Several years ago I was in a serious car accident. On my way home from work, over the Christmas break, I was "t-boned" at an intersection by a homeless person driving a '70s Monte Carlo at high speed. The other driver didn't have insurance, naturally, so the cost of repairing my car fell to my policy.
My Honda Accord was deemed worth about $12K, and the Allstate-preferred repair shop estimated $8K in repairs, so Allstate authorized the repair work. About 2 weeks later, when the car was supposed to be finished, I learned that it wasn't done yet and that the shop had found "hidden damage" so they were waiting for Allstate to authorize an additional $3K in repair work. It was authorized, and two weeks after that, I picked up the car and discovered, to my shock, that the total repair bill was now $14K.
I called my Allstate agent, Dave Gragnola of Cupertino, California. I learned that repair shops are allowed to amend their bill, and greatly exceed their estimate, with impunity. Even when, as in this case, the estimate was so wrong as to be nearly 50% of the final cost.

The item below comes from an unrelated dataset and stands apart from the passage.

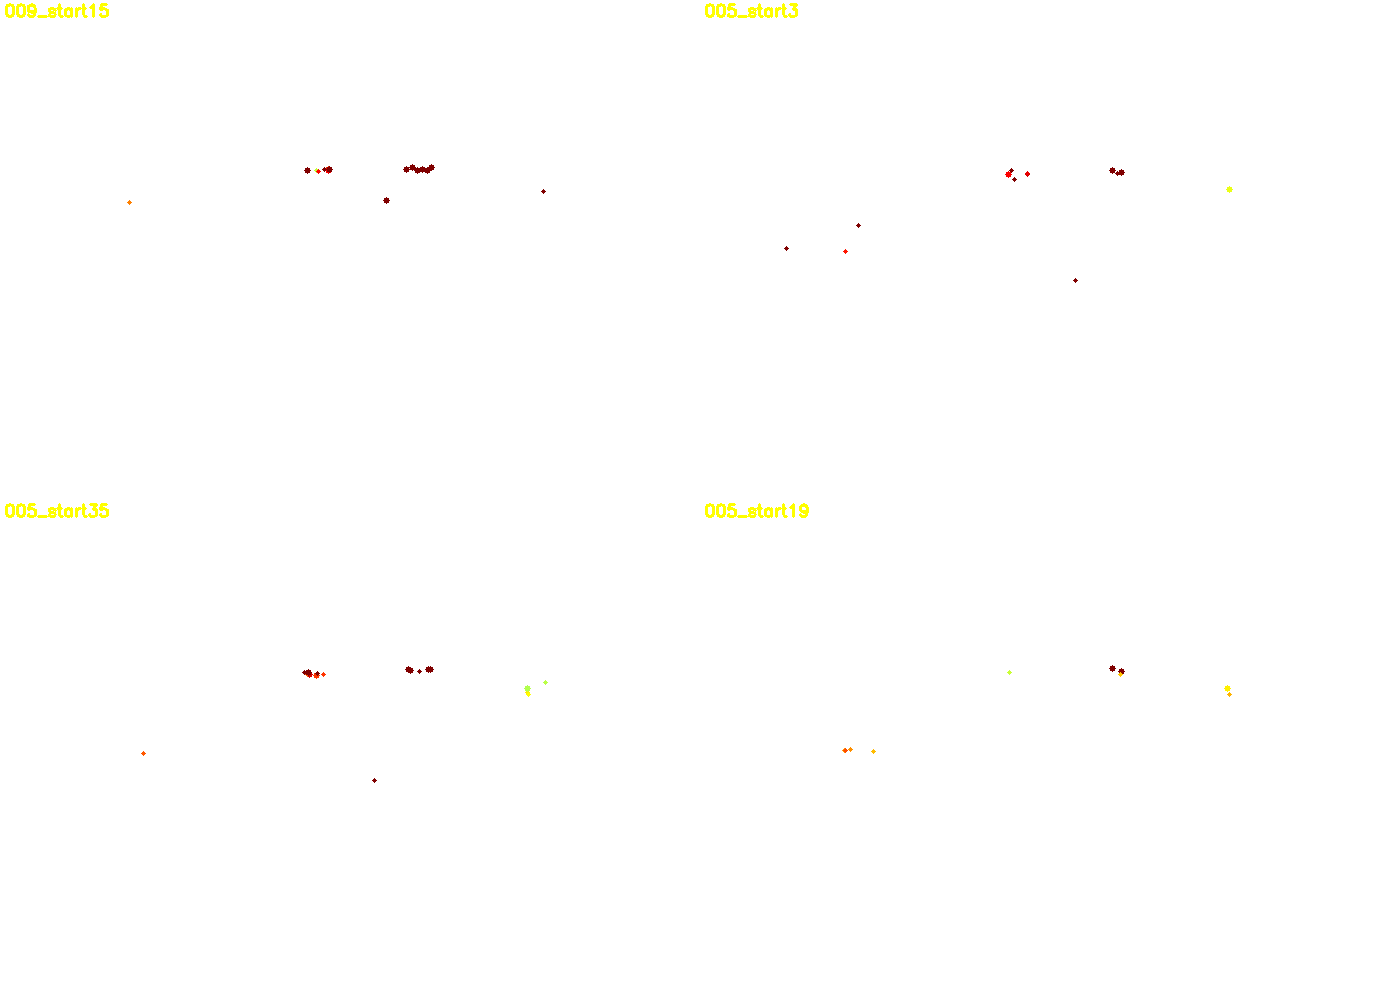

I explained to my agent that, in my view, the repair shop was running a scam . Clearly, my car should have been totaled, as the cost to repair the damage exceeded the value of the car. But by submitting a low estimate the shop ensured that the repair would be approved. The result was a job that took weeks longer than expected, and left me with a car that was so heavily repaired it was never the same again, and could be sold for only a fraction of its former value. Both I, and Allstate, were ripped off, in my opinion.
All these years later I remember Gragnola's response, said with the lilt of a shrug: "What do you want me to do about it?"
Two weeks later I ended my 12 year relationship with Allstate. Eventually, with the Honda suffering from poor handling and persistent electrical problems, I traded it in for a Nissan. The dealer who assessed the Honda's trade-in value remarked that more than half of the car had been rebuilt and that "somebody spent a fortune fixing that thing." Indeed.